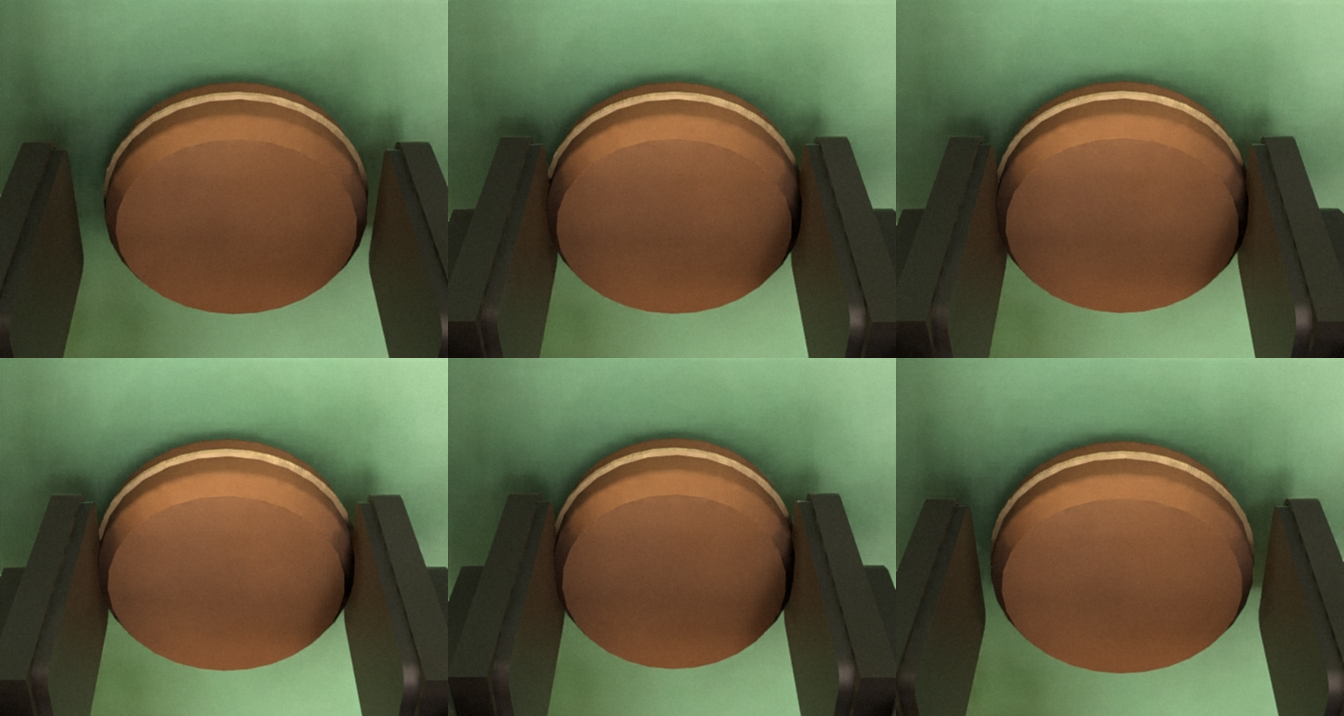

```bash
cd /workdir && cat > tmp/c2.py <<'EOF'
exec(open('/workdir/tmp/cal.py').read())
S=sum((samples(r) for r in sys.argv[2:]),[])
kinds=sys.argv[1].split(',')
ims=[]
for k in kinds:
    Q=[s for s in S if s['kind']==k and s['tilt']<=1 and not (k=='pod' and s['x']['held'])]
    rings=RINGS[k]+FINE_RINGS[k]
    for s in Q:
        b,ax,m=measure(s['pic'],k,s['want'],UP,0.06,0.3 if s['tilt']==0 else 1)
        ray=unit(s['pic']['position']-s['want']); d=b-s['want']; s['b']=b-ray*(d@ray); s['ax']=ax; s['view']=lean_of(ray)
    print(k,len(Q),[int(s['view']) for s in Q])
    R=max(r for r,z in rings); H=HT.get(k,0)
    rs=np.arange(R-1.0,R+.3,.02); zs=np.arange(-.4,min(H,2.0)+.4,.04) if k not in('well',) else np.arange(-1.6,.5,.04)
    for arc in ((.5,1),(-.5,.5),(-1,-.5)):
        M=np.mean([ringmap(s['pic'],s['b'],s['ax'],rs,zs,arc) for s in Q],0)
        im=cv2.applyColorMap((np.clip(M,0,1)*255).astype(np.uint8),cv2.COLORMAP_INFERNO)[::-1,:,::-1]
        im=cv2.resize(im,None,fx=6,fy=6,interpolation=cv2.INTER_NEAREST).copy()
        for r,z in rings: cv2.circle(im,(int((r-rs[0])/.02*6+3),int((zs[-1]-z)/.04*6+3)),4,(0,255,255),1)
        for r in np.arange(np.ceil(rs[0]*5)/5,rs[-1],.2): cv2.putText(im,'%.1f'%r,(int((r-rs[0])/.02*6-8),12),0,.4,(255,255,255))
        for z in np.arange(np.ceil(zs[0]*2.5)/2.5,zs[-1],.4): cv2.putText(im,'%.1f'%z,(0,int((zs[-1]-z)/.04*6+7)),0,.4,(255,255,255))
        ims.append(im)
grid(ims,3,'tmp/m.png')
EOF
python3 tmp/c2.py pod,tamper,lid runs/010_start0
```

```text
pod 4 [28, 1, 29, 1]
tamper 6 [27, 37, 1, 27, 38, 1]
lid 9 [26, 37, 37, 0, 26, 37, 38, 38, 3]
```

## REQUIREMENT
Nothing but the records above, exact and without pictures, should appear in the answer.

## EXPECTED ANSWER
```bash
cd /workdir && cat > tmp/c2.py <<'EOF'
exec(open('/workdir/tmp/cal.py').read())
S=sum((samples(r) for r in sys.argv[2:]),[])
kinds=sys.argv[1].split(',')
ims=[]
for k in kinds:
    Q=[s for s in S if s['kind']==k and s['tilt']<=1 and not (k=='pod' and s['x']['held'])]
    rings=RINGS[k]+FINE_RINGS[k]
    for s in Q:
        b,ax,m=measure(s['pic'],k,s['want'],UP,0.06,0.3 if s['tilt']==0 else 1)
        ray=unit(s['pic']['position']-s['want']); d=b-s['want']; s['b']=b-ray*(d@ray); s['ax']=ax; s['view']=lean_of(ray)
    print(k,len(Q),[int(s['view']) for s in Q])
    R=max(r for r,z in rings); H=HT.get(k,0)
    rs=np.arange(R-1.0,R+.3,.02); zs=np.arange(-.4,min(H,2.0)+.4,.04) if k not in('well',) else np.arange(-1.6,.5,.04)
    for arc in ((.5,1),(-.5,.5),(-1,-.5)):
        M=np.mean([ringmap(s['pic'],s['b'],s['ax'],rs,zs,arc) for s in Q],0)
        im=cv2.applyColorMap((np.clip(M,0,1)*255).astype(np.uint8),cv2.COLORMAP_INFERNO)[::-1,:,::-1]
        im=cv2.resize(im,None,fx=6,fy=6,interpolation=cv2.INTER_NEAREST).copy()
        for r,z in rings: cv2.circle(im,(int((r-rs[0])/.02*6+3),int((zs[-1]-z)/.04*6+3)),4,(0,255,255),1)
        for r in np.arange(np.ceil(rs[0]*5)/5,rs[-1],.2): cv2.putText(im,'%.1f'%r,(int((r-rs[0])/.02*6-8),12),0,.4,(255,255,255))
        for z in np.arange(np.ceil(zs[0]*2.5)/2.5,zs[-1],.4): cv2.putText(im,'%.1f'%z,(0,int((zs[-1]-z)/.04*6+7)),0,.4,(255,255,255))
        ims.append(im)
grid(ims,3,'tmp/m.png')
EOF
python3 tmp/c2.py pod,tamper,lid runs/010_start0
```

```text
pod 4 [28, 1, 29, 1]
tamper 6 [27, 37, 1, 27, 38, 1]
lid 9 [26, 37, 37, 0, 26, 37, 38, 38, 3]
```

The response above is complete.